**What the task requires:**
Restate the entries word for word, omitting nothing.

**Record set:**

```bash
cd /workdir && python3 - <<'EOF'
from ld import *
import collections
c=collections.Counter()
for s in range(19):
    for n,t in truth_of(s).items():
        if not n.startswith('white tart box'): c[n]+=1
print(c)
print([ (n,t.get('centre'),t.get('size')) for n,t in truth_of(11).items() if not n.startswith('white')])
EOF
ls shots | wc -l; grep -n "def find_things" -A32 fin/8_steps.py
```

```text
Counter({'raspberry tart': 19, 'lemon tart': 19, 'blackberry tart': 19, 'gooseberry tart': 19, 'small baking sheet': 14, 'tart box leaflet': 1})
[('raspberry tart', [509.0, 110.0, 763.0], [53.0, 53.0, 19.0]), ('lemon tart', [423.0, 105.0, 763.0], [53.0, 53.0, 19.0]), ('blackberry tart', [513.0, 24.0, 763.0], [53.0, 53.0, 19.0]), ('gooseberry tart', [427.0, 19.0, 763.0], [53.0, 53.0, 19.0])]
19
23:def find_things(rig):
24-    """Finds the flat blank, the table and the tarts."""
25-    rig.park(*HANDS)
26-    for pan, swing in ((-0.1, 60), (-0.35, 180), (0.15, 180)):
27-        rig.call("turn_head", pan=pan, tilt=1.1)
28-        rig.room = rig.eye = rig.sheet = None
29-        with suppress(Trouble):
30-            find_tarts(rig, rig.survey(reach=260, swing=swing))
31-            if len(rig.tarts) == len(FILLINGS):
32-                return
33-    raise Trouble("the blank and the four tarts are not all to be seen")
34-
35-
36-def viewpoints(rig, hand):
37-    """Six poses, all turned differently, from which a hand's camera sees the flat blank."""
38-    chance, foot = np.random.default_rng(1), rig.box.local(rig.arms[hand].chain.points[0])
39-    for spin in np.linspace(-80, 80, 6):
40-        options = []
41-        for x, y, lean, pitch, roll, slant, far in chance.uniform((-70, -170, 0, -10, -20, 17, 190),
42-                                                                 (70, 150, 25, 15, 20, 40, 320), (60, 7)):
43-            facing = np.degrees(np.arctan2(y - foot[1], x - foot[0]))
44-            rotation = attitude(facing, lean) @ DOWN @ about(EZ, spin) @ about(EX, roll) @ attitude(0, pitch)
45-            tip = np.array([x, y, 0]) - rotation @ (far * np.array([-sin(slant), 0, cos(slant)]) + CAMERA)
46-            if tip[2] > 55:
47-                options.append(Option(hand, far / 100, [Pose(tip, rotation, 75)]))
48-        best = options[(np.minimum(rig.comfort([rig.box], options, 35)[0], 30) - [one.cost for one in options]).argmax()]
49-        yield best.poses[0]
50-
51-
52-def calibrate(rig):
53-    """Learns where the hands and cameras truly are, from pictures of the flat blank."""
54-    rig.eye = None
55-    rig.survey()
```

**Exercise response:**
```bash
cd /workdir && python3 - <<'EOF'
from ld import *
import collections
c=collections.Counter()
for s in range(19):
    for n,t in truth_of(s).items():
        if not n.startswith('white tart box'): c[n]+=1
print(c)
print([ (n,t.get('centre'),t.get('size')) for n,t in truth_of(11).items() if not n.startswith('white')])
EOF
ls shots | wc -l; grep -n "def find_things" -A32 fin/8_steps.py
```

```text
Counter({'raspberry tart': 19, 'lemon tart': 19, 'blackberry tart': 19, 'gooseberry tart': 19, 'small baking sheet': 14, 'tart box leaflet': 1})
[('raspberry tart', [509.0, 110.0, 763.0], [53.0, 53.0, 19.0]), ('lemon tart', [423.0, 105.0, 763.0], [53.0, 53.0, 19.0]), ('blackberry tart', [513.0, 24.0, 763.0], [53.0, 53.0, 19.0]), ('gooseberry tart', [427.0, 19.0, 763.0], [53.0, 53.0, 19.0])]
19
23:def find_things(rig):
24-    """Finds the flat blank, the table and the tarts."""
25-    rig.park(*HANDS)
26-    for pan, swing in ((-0.1, 60), (-0.35, 180), (0.15, 180)):
27-        rig.call("turn_head", pan=pan, tilt=1.1)
28-        rig.room = rig.eye = rig.sheet = None
29-        with suppress(Trouble):
30-            find_tarts(rig, rig.survey(reach=260, swing=swing))
31-            if len(rig.tarts) == len(FILLINGS):
32-                return
33-    raise Trouble("the blank and the four tarts are not all to be seen")
34-
35-
36-def viewpoints(rig, hand):
37-    """Six poses, all turned differently, from which a hand's camera sees the flat blank."""
38-    chance, foot = np.random.default_rng(1), rig.box.local(rig.arms[hand].chain.points[0])
39-    for spin in np.linspace(-80, 80, 6):
40-        options = []
41-        for x, y, lean, pitch, roll, slant, far in chance.uniform((-70, -170, 0, -10, -20, 17, 190),
42-                                                                 (70, 150, 25, 15, 20, 40, 320), (60, 7)):
43-            facing = np.degrees(np.arctan2(y - foot[1], x - foot[0]))
44-            rotation = attitude(facing, lean) @ DOWN @ about(EZ, spin) @ about(EX, roll) @ attitude(0, pitch)
45-            tip = np.array([x, y, 0]) - rotation @ (far * np.array([-sin(slant), 0, cos(slant)]) + CAMERA)
46-            if tip[2] > 55:
47-                options.append(Option(hand, far / 100, [Pose(tip, rotation, 75)]))
48-        best = options[(np.minimum(rig.comfort([rig.box], options, 35)[0], 30) - [one.cost for one in options]).argmax()]
49-        yield best.poses[0]
50-
51-
52-def calibrate(rig):
53-    """Learns where the hands and cameras truly are, from pictures of the flat blank."""
54-    rig.eye = None
55-    rig.survey()
```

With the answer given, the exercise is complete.